|Title||NO+ + H-2: Potential energy surface and bound state calculations|
|Publication Type||Journal Article|
|Year of Publication||2021|
|Authors||C. Orek, M. Uminski, J. Klos, F. Lique, P. S. Zuchowski, and N. Bulut|
|Journal||Chem. Phys. Lett.|
|Keywords||Bound states calculations, Potential energy surface|
The first four-dimensional (4D) adiabatic potential energy surface (PES) for the interaction of NO+ cation with the H-2 molecule has been accurately determined using the CCSD(T)-F12a method with cc-pVTZ-F12 basis set augmented with mid-bond functions.

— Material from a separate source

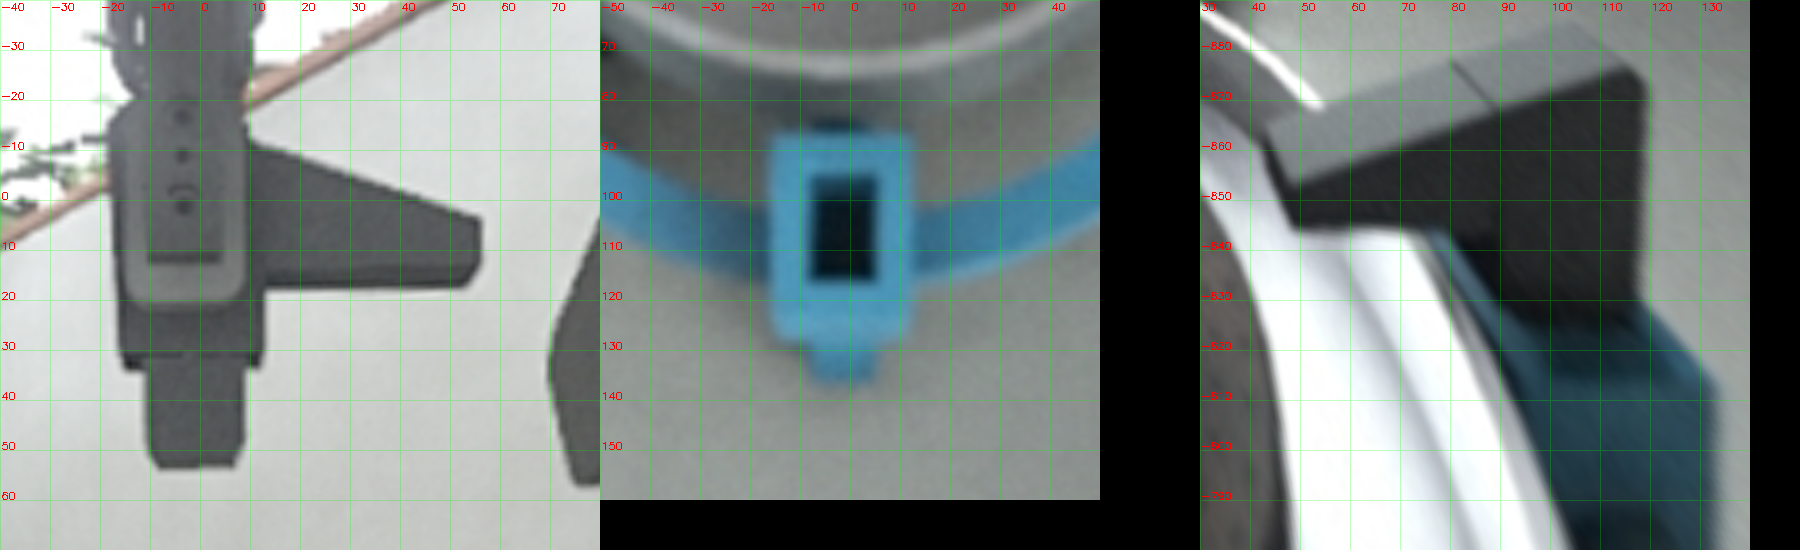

A detailed characterization of the PES and lowest bound states of the H-2-NO+ complex have been provided. The H-2-NO+ PES exhibits a single global minimum with a well depth of 824.63 cm(-1) corresponding to off-planar structure with the H-2 molecule in a perpendicular orientation to the NO+ cation. The solution of the nuclear Schrodinger equation for the bound states gives a zero-point energy corrected dissociation energy of D-0 = 498.15 cm(-1) for para-H-2-NO+ complex, and of 541.35 cm(-1) for ortho-H-2-NO+.